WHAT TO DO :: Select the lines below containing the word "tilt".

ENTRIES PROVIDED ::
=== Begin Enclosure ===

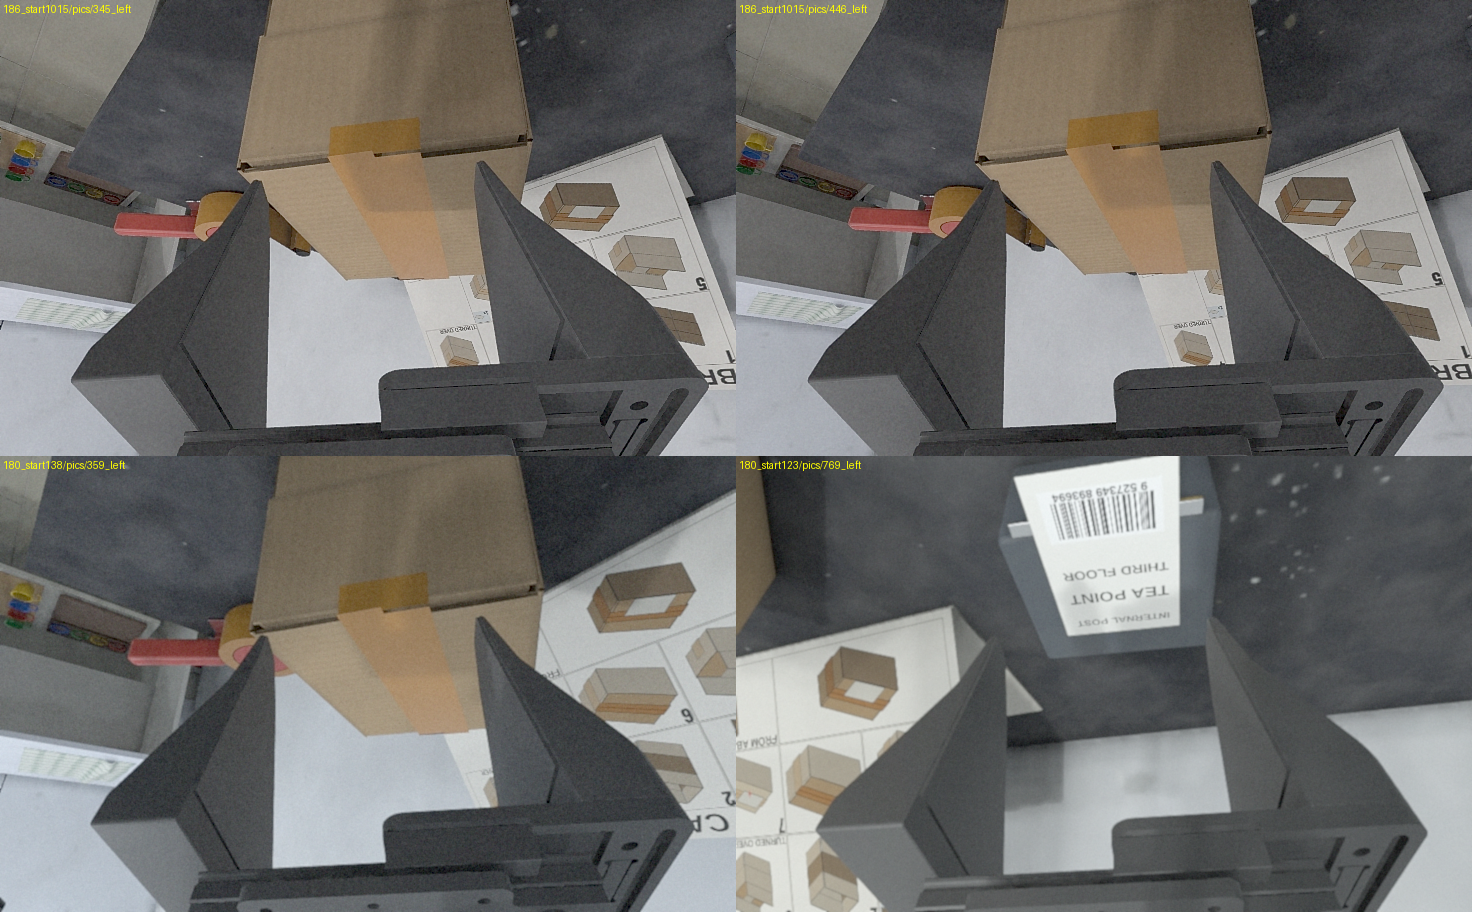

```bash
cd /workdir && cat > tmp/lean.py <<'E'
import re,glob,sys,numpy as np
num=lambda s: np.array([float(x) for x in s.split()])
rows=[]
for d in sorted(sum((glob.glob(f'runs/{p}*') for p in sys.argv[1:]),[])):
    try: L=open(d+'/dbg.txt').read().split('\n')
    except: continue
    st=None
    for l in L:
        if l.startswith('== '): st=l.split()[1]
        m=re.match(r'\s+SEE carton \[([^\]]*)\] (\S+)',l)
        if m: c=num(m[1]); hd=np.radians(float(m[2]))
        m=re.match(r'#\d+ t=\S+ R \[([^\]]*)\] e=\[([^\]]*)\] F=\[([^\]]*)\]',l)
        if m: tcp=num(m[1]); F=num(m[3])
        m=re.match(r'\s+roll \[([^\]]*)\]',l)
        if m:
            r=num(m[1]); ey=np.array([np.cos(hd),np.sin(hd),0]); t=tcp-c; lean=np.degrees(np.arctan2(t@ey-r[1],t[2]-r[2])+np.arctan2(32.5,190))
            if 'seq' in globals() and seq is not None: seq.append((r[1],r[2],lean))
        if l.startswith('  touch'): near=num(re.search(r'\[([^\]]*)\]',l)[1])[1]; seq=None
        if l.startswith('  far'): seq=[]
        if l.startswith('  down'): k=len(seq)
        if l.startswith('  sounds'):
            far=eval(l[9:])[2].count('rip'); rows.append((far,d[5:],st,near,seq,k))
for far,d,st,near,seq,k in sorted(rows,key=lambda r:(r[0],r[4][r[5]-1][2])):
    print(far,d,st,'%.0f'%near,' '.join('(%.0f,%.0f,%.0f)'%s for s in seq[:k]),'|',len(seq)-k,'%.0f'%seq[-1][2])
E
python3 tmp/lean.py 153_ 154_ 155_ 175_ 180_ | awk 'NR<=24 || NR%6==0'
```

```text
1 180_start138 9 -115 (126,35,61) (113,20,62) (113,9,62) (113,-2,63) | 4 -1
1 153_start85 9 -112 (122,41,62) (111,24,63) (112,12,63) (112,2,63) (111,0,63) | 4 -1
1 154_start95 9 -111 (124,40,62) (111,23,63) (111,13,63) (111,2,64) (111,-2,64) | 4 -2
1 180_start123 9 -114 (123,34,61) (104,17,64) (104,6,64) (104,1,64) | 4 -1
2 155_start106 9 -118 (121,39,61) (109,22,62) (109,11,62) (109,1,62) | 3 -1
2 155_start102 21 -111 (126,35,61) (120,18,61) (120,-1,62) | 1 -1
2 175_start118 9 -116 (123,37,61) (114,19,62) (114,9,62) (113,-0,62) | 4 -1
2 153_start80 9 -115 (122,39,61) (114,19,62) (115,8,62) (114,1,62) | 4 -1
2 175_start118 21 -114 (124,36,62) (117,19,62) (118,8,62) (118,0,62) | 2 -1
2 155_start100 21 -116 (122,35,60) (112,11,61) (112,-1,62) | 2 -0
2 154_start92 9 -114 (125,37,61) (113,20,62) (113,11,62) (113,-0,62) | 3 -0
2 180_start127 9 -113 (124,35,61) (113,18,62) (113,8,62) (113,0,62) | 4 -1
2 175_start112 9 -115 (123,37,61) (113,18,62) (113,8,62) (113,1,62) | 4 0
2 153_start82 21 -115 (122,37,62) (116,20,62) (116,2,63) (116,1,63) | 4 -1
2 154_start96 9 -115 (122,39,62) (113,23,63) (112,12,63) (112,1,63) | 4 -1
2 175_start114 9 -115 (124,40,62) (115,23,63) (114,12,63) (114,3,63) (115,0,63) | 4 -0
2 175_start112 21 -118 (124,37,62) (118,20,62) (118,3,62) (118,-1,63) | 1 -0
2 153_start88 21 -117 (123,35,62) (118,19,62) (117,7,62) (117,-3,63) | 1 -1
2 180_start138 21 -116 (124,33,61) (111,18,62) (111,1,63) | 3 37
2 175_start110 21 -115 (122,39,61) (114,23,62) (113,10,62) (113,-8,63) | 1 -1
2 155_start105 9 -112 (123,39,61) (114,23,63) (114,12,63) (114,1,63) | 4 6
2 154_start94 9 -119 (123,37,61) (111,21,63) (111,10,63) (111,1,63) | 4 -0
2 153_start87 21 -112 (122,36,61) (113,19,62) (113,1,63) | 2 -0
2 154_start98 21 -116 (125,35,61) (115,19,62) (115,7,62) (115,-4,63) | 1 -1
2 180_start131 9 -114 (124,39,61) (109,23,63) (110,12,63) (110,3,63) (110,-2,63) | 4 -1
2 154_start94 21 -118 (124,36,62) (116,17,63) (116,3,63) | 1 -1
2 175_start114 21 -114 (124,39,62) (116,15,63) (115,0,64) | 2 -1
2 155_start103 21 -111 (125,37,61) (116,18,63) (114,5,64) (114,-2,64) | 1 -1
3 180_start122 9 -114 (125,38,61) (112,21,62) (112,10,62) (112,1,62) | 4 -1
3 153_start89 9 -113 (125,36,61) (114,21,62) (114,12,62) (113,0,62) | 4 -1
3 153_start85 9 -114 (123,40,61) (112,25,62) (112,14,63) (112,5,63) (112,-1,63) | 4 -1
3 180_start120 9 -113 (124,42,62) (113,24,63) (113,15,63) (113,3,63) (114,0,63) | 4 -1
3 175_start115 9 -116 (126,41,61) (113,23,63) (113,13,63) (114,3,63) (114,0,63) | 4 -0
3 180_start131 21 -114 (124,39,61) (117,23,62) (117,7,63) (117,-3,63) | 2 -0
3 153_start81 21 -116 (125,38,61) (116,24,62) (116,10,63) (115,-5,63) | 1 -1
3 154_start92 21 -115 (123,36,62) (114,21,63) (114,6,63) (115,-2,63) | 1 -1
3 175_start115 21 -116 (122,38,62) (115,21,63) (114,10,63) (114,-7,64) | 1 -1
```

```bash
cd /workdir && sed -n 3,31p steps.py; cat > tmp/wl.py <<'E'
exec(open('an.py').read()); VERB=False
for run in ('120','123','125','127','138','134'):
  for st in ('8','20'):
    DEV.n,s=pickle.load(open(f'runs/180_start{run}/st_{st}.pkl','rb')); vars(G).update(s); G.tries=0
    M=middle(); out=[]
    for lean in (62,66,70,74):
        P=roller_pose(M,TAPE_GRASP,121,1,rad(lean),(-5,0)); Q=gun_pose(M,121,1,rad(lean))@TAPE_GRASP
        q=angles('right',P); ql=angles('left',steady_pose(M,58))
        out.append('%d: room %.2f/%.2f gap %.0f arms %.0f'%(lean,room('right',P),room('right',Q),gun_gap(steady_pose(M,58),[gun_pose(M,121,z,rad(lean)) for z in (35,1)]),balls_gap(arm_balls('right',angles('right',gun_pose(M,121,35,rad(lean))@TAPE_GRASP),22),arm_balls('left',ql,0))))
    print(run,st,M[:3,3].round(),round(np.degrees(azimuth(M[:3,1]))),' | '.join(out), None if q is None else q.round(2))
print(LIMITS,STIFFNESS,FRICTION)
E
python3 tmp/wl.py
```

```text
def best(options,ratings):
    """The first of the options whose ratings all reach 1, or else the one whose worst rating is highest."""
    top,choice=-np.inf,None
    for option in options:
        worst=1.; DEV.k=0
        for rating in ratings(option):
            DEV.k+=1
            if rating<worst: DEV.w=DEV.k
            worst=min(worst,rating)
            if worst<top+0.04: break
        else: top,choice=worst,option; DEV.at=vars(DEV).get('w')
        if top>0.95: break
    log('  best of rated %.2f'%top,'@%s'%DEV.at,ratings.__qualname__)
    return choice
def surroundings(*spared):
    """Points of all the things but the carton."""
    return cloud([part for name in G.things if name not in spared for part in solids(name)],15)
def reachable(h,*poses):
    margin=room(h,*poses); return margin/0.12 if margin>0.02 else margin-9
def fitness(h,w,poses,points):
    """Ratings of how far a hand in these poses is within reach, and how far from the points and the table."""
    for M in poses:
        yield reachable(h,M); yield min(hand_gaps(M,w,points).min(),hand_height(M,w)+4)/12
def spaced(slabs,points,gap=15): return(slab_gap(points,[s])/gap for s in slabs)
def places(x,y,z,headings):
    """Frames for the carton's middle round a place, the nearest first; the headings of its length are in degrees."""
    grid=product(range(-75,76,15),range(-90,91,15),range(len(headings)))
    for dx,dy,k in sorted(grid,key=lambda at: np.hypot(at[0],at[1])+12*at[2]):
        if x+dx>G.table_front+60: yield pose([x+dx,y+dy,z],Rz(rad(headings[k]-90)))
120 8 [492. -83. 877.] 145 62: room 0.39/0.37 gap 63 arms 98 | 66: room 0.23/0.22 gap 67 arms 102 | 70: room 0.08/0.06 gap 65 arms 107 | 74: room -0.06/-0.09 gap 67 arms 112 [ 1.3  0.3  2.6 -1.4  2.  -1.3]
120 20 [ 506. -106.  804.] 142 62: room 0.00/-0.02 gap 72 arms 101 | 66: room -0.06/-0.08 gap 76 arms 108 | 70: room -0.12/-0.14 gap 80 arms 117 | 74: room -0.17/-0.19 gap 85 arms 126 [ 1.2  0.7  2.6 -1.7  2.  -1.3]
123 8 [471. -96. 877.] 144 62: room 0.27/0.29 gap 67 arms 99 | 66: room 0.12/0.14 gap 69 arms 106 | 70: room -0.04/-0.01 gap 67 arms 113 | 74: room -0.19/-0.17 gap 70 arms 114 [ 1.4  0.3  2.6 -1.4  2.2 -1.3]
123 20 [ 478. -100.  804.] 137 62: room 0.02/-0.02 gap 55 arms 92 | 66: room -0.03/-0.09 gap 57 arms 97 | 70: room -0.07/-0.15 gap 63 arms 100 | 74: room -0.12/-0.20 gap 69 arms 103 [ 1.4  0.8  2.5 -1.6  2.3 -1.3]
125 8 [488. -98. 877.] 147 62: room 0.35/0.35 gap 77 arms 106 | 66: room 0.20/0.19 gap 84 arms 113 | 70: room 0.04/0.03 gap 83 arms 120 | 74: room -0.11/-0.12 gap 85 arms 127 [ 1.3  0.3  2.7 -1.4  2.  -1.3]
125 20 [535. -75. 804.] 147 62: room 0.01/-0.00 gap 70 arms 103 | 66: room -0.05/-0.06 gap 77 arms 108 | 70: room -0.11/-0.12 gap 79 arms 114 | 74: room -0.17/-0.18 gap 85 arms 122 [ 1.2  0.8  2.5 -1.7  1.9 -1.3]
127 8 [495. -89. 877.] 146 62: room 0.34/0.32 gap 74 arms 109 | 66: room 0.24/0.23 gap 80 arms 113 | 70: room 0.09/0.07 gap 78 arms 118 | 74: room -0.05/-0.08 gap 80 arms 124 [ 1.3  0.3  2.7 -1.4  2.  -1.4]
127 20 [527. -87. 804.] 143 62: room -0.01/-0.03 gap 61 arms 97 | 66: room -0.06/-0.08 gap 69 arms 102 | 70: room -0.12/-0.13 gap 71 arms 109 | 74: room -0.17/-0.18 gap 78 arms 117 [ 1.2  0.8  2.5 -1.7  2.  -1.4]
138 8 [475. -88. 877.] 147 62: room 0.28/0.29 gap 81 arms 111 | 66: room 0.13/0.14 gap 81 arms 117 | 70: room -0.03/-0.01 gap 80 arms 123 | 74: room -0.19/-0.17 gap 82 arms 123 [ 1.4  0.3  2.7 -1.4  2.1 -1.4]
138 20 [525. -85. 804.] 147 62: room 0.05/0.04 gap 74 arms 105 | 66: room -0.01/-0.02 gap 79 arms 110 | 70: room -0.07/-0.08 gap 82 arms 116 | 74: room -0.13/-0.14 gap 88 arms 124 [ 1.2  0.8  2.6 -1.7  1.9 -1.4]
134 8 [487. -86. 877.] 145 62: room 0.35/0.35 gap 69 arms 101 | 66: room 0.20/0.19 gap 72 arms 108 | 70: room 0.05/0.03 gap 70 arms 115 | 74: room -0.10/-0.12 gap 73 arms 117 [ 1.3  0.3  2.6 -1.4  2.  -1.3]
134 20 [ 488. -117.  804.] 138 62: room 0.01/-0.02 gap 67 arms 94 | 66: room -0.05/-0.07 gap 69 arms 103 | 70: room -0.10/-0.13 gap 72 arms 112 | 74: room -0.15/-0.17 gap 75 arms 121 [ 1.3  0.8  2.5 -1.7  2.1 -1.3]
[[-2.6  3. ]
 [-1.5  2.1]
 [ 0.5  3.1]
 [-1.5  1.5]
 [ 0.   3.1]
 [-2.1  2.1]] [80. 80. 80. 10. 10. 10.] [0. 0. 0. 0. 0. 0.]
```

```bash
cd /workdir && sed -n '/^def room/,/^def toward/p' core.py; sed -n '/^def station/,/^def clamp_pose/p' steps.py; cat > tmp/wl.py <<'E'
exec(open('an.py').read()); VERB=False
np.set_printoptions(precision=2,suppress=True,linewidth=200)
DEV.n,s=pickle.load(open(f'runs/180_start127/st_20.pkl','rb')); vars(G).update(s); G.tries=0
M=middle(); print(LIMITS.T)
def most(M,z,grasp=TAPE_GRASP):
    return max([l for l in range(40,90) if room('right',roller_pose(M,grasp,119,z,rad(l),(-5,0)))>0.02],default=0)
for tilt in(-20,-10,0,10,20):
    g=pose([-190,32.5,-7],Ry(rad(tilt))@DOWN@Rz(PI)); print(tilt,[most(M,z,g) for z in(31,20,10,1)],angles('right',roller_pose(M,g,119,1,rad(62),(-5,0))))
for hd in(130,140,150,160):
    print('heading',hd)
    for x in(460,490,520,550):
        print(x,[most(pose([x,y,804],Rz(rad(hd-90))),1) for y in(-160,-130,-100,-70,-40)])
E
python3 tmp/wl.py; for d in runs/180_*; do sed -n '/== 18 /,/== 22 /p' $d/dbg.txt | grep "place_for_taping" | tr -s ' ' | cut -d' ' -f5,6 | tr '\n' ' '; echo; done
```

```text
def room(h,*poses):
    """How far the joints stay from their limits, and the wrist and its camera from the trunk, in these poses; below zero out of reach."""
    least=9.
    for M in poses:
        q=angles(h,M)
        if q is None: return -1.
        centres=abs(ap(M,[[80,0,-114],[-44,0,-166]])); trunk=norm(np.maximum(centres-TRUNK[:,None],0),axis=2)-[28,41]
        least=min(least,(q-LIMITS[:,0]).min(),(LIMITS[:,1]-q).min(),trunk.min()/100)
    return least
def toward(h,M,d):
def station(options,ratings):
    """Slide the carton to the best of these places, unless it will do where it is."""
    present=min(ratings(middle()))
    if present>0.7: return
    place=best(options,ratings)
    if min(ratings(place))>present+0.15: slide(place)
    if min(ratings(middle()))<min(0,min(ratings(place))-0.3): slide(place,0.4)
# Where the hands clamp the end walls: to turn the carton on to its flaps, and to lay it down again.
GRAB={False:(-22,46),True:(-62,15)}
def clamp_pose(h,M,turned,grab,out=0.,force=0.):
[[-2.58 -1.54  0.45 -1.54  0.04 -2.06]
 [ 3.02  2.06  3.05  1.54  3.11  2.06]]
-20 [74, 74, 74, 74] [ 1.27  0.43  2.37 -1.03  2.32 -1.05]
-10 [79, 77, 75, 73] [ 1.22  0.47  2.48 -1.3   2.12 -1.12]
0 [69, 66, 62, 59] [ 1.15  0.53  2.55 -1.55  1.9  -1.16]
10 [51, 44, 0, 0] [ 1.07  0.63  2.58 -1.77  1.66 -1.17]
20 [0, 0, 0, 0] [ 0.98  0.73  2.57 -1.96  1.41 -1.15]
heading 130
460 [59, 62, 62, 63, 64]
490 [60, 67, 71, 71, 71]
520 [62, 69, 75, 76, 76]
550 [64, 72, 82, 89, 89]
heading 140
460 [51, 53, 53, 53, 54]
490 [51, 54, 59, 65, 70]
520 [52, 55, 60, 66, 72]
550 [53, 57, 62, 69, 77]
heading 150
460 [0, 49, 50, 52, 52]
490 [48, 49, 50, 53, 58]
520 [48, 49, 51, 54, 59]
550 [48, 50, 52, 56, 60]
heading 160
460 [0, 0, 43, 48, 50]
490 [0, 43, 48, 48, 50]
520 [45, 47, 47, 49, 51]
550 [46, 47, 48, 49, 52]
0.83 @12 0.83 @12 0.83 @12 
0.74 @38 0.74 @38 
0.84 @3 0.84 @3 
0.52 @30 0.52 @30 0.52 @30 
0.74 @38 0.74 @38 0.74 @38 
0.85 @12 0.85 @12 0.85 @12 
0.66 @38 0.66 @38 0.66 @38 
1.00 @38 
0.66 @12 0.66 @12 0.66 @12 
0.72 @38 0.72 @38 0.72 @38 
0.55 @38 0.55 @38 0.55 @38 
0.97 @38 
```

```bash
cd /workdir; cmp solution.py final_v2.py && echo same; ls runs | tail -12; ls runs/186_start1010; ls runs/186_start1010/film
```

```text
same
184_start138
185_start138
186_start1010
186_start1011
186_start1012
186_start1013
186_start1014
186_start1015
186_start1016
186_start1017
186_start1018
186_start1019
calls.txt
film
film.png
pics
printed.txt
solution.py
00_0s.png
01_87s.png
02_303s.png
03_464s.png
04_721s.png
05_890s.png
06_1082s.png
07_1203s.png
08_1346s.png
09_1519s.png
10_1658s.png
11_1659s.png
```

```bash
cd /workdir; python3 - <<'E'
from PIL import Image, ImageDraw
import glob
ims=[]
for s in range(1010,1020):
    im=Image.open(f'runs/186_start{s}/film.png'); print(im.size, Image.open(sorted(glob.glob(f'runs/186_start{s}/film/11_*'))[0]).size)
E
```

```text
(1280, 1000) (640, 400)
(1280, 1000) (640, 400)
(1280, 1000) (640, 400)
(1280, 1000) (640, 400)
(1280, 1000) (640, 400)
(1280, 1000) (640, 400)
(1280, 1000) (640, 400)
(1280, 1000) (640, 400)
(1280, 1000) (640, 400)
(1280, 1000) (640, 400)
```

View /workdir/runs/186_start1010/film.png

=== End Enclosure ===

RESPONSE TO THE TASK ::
for tilt in(-20,-10,0,10,20):
    g=pose([-190,32.5,-7],Ry(rad(tilt))@DOWN@Rz(PI)); print(tilt,[most(M,z,g) for z in(31,20,10,1)],angles('right',roller_pose(M,g,119,1,rad(62),(-5,0))))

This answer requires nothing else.